Pourquoi créer (écrire) ou vivre (lire) des histoires dont on est le héros ?

Après avoir explicité ce que sont ces histoires, les points communs et les différences qu'elles entretiennent avec d'autres écrits, nous mettrons en évidence les potentialités de l'ordinateur en rapport avec la lecture, l'écriture et la communication dans une perspective de production de récits d'aventures à parcours multiples.

L'ordinateur est-il vraiment indispensable pour écrire des histoires dont on est le héros ?

Ou plus précisément en quoi l'est-il ? Car il ne s'agit pas d'utiliser l'informatique parce qu'elle s'impose, mais pour ce qu'elle apporte.

Des éléments de réponses seront proposés notamment à travers trois années de productions d'élèves au cycle III, dont les deux premières seulement ont nécessité l'ordinateur. Une analyse du comportement et des travaux des élèves nous révélera les difficultés rencontrées dans les différentes situations de lecture ou d'écriture. Puis la présentation pas à pas de l'élaboration d'une histoire arborescente concrétisera les démarches entreprises au cours des expériences relatées.

Quels sont les enjeux pédagogiques ?

L'étendue des compétences développées soulignera pour conclure la pluridisciplinarité de ce travail d'écriture et de lecture d'histoires dont on est le héros.

I - QUE SONT LES "HISTOIRES DONT ON EST LE HÉROS" ?

Cette bande dessinée n'est pas comme les autres. Il y a, bien sûr, une aventure, pleine de surprises et de dangers. Il y a aussi un mystère. Mais l'aventure, c'est toi qui vas la vivre. Et le mystère, c'est toi qui va le résoudre.

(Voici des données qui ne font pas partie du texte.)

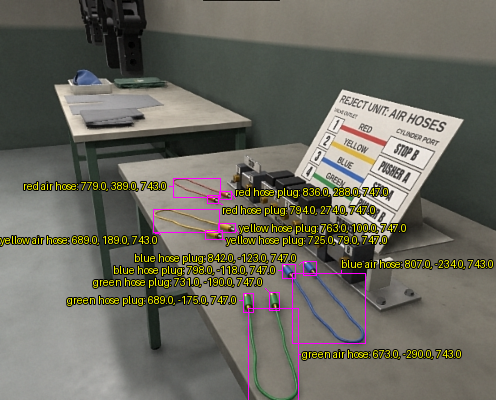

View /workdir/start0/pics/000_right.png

Tu auras souvent des décisions à prendre, il te faudra choisir entre plusieurs solutions... À toi de choisir la meilleure et... attention aux pièges ! Si tu es coincé, prisonnier, perdu, ficelé, si tu ne parviens pas à te tirer d'affaire, n'hésite pas à recommencer : tu découvriras des épisodes passionnants que tu n'avais pas lu.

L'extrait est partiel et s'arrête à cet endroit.